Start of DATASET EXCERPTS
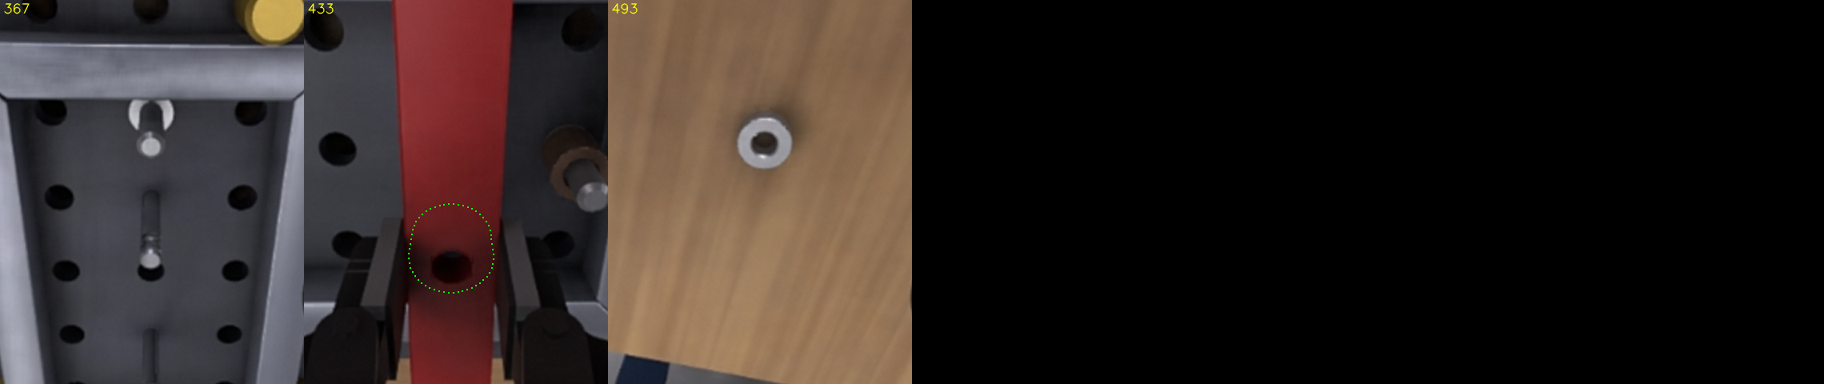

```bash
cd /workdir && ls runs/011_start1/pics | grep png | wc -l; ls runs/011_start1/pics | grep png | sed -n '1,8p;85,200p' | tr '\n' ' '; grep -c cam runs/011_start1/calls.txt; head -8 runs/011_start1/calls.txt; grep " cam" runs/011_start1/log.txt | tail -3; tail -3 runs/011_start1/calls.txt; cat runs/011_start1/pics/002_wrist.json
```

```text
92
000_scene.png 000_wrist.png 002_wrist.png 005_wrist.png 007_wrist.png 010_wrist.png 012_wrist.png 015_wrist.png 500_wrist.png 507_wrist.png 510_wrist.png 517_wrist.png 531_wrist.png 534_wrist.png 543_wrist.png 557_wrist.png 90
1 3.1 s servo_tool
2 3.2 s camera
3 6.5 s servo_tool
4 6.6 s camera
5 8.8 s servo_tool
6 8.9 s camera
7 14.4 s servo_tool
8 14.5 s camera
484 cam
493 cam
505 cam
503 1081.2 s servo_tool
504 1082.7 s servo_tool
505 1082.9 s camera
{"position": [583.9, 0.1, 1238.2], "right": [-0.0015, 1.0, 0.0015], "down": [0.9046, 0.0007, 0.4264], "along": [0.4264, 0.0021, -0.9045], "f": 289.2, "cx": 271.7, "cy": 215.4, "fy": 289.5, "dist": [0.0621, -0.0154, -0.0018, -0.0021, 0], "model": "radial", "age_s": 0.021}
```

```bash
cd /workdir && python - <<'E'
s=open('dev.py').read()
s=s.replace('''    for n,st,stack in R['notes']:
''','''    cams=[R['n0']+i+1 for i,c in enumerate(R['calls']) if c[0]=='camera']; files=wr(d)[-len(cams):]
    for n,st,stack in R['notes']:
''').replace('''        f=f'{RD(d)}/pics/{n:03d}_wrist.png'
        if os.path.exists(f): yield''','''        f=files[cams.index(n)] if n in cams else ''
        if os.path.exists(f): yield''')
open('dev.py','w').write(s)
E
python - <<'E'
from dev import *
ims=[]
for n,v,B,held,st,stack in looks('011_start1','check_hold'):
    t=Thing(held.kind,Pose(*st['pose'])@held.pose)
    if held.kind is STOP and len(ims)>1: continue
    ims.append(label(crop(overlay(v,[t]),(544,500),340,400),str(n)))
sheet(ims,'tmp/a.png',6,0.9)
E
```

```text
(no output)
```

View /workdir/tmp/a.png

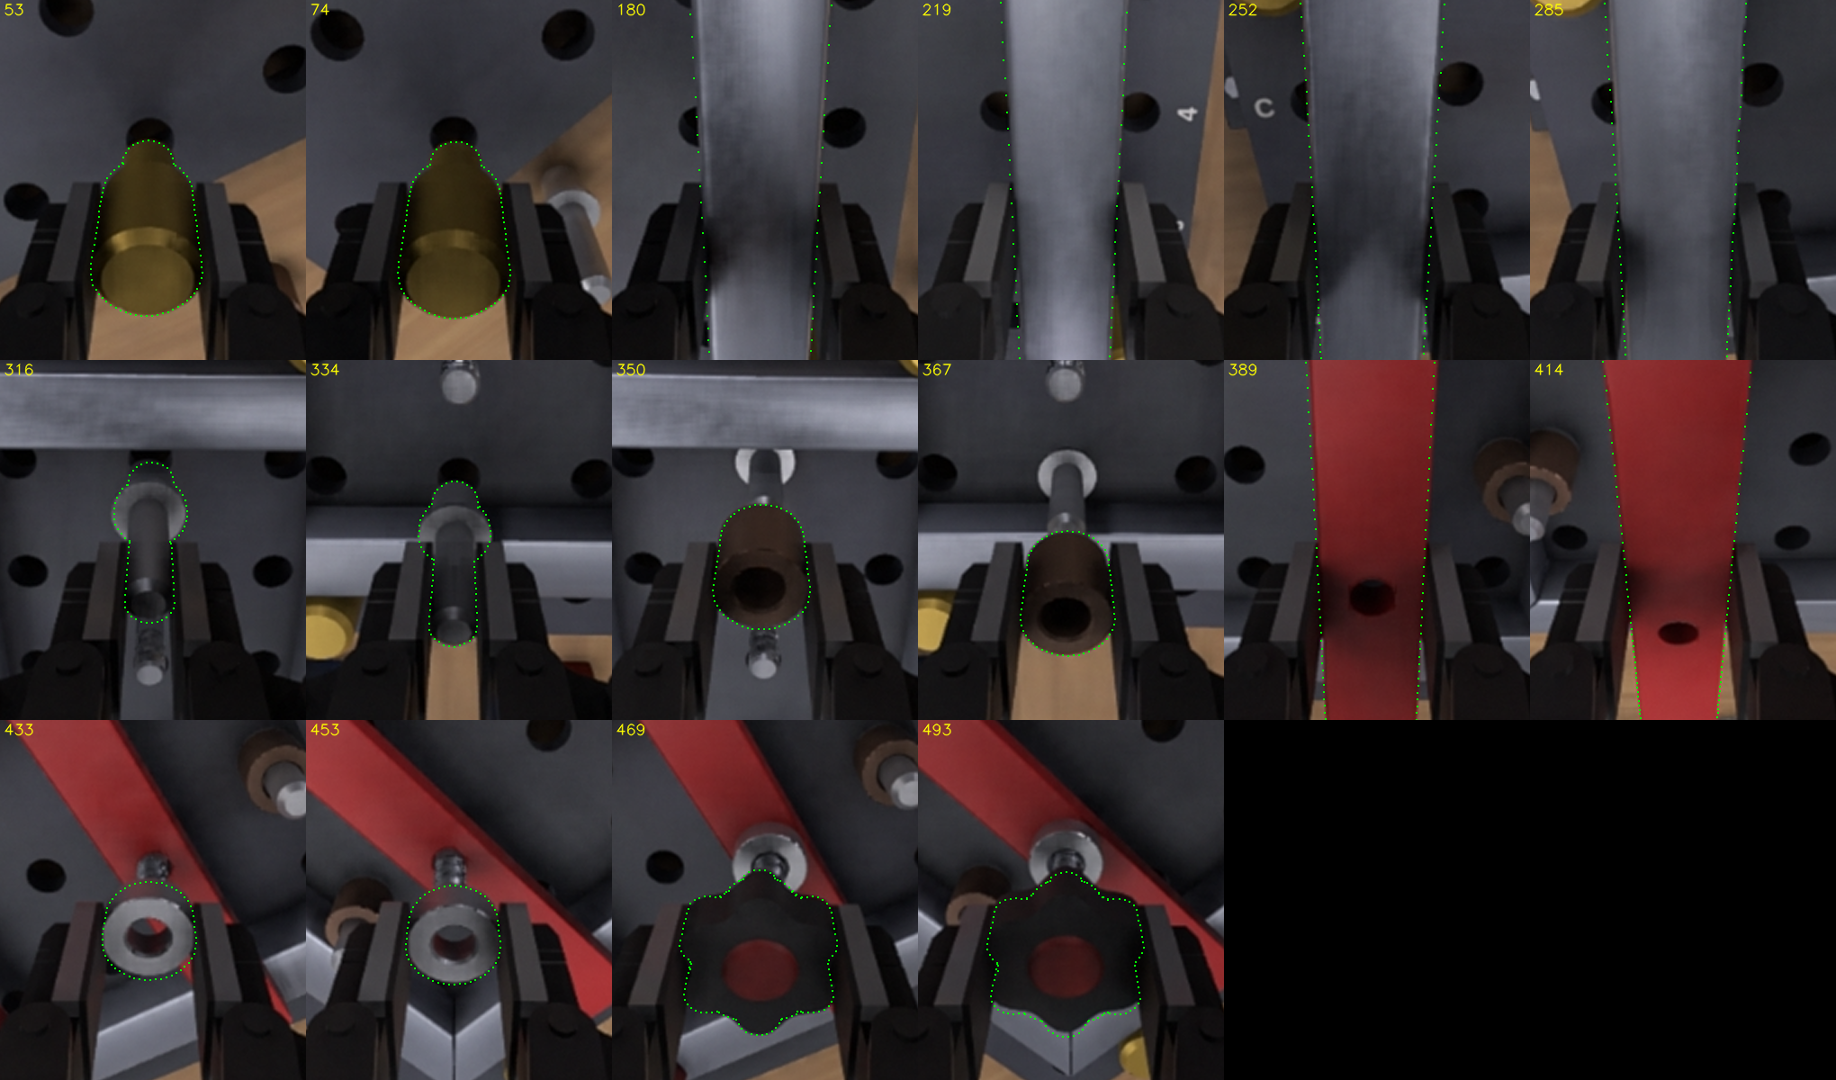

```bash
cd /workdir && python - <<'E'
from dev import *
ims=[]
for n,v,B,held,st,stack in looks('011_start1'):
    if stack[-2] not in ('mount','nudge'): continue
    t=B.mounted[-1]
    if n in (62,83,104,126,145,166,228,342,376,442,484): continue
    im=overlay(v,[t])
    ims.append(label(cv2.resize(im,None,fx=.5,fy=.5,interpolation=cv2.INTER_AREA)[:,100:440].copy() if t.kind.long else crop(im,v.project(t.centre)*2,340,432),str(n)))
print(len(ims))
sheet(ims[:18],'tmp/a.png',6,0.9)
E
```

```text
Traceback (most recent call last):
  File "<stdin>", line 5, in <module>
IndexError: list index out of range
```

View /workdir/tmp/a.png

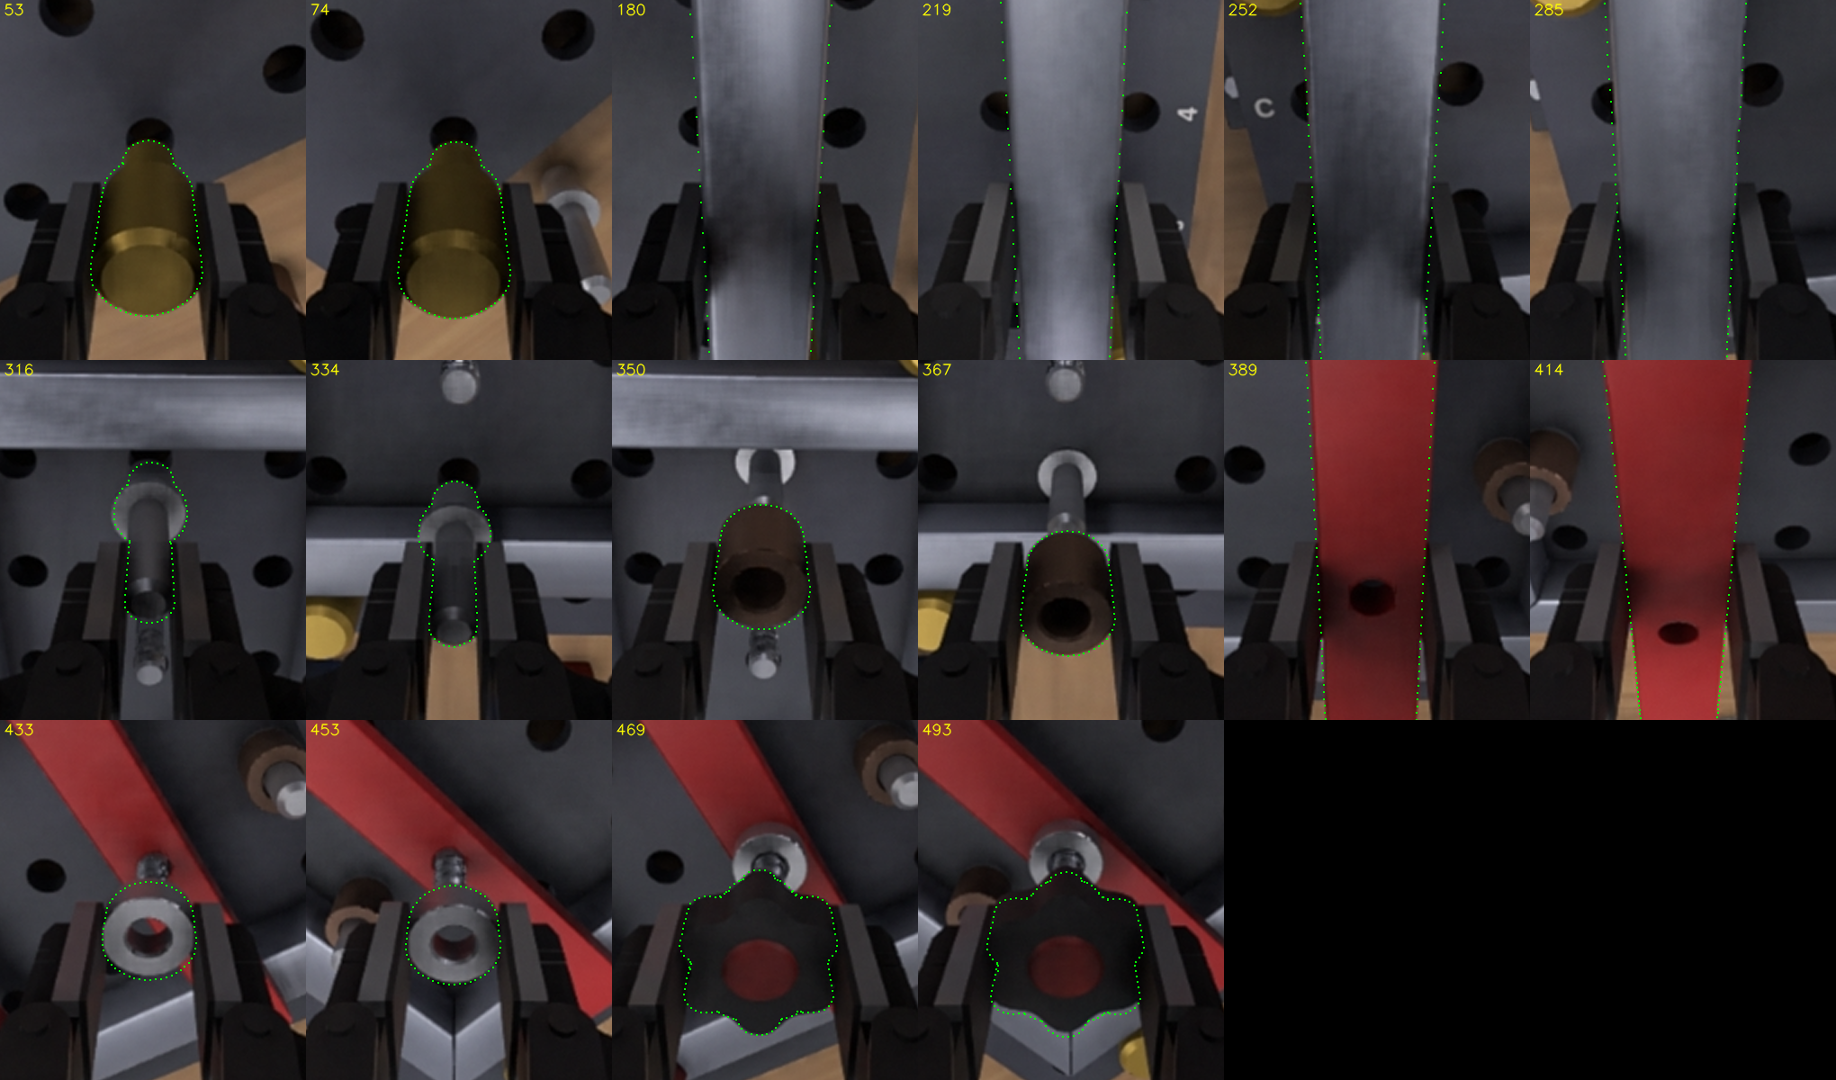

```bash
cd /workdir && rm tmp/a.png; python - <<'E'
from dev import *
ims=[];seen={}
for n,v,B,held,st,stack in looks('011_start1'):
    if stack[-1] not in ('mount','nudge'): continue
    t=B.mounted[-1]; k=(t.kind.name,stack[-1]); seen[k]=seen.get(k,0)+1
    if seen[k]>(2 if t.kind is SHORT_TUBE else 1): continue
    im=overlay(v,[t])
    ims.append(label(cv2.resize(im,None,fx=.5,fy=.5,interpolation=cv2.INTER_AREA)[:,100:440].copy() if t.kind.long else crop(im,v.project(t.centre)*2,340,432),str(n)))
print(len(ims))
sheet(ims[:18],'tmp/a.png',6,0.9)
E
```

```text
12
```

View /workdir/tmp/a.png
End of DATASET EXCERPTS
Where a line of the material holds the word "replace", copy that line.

s=s.replace('''    for n,st,stack in R['notes']:
''').replace('''        f=f'{RD(d)}/pics/{n:03d}_wrist.png'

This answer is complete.